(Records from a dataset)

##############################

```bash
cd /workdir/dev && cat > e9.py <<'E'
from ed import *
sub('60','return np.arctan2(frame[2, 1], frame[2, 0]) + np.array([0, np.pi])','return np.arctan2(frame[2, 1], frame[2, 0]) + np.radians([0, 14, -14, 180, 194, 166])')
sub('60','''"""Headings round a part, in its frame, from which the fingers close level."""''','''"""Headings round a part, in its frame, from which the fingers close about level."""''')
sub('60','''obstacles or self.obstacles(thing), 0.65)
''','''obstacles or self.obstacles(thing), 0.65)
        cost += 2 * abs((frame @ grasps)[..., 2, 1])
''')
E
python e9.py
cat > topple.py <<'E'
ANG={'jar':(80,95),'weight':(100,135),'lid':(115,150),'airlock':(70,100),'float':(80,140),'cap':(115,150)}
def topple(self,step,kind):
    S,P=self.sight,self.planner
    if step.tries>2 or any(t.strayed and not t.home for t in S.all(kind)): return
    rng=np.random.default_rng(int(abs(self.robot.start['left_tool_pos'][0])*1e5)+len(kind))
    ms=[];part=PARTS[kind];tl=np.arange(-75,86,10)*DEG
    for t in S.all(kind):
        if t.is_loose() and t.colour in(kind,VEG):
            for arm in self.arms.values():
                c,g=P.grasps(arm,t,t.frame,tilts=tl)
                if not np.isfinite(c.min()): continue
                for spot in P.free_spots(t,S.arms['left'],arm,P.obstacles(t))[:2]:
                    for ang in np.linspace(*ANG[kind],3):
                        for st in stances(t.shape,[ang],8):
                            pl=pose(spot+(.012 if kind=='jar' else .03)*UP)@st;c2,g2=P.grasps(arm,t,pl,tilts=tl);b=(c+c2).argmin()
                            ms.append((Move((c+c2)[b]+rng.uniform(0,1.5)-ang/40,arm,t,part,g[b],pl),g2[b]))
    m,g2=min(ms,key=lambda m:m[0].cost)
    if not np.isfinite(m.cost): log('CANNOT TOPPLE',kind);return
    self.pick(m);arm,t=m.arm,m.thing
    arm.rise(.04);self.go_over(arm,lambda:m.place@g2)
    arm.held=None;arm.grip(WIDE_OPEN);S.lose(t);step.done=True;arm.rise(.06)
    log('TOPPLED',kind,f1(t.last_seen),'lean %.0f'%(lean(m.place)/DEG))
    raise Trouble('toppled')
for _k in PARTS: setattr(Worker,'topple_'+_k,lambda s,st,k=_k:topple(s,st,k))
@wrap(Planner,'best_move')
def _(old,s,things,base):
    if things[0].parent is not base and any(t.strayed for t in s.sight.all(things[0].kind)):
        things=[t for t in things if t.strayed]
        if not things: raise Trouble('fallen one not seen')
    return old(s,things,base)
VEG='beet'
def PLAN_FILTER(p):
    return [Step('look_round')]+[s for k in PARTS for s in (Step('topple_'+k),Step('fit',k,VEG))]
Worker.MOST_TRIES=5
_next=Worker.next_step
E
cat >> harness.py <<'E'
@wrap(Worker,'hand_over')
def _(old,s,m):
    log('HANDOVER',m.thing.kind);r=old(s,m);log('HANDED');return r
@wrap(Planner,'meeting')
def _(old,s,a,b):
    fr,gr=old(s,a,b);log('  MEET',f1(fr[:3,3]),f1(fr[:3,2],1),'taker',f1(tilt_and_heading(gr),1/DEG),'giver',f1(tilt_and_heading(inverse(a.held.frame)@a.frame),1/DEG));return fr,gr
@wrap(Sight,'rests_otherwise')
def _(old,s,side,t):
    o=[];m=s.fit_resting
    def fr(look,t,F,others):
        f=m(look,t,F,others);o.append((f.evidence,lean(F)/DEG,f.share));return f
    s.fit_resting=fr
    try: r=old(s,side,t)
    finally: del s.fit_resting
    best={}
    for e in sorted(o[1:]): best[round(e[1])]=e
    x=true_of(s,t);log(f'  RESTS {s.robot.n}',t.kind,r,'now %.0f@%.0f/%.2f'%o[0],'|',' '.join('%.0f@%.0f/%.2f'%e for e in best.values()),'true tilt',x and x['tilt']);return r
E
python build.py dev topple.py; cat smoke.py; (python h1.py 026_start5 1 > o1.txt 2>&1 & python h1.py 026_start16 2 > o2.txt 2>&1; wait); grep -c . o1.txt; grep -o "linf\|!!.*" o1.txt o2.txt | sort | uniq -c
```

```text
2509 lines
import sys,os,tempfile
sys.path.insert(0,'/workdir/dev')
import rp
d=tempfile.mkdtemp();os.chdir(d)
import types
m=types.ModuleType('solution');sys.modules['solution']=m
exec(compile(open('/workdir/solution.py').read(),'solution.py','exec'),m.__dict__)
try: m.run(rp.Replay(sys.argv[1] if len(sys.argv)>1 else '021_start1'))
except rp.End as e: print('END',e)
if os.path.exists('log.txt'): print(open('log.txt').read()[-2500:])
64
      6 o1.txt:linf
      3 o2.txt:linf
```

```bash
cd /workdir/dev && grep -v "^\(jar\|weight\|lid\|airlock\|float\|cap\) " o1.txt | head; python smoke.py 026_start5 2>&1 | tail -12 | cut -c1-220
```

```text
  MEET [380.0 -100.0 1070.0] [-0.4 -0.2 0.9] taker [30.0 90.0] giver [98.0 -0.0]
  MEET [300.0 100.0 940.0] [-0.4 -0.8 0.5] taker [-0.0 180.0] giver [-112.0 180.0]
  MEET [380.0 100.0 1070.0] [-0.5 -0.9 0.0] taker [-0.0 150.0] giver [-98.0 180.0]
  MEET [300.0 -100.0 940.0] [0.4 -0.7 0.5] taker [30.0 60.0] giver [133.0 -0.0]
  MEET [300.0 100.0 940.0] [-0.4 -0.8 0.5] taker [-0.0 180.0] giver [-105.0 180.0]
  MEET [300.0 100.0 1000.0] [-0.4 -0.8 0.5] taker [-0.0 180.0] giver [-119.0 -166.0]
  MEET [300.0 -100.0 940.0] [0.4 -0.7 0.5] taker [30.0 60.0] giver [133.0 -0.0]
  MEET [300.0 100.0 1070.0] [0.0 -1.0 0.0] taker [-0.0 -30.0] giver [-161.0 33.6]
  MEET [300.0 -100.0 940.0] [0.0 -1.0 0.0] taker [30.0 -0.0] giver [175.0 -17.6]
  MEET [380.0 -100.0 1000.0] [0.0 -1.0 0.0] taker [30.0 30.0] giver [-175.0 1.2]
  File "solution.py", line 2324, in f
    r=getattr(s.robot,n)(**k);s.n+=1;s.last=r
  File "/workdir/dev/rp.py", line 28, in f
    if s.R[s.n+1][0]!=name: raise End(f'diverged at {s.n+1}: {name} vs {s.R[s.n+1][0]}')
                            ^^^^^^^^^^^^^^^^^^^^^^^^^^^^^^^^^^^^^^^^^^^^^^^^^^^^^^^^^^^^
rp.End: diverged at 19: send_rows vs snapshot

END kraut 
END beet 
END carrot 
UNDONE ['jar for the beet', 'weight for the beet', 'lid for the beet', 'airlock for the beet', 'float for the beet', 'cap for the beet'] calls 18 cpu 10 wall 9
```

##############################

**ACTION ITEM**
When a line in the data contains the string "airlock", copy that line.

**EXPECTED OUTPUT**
ANG={'jar':(80,95),'weight':(100,135),'lid':(115,150),'airlock':(70,100),'float':(80,140),'cap':(115,150)}
cd /workdir/dev && grep -v "^\(jar\|weight\|lid\|airlock\|float\|cap\) " o1.txt | head; python smoke.py 026_start5 2>&1 | tail -12 | cut -c1-220
UNDONE ['jar for the beet', 'weight for the beet', 'lid for the beet', 'airlock for the beet', 'float for the beet', 'cap for the beet'] calls 18 cpu 10 wall 9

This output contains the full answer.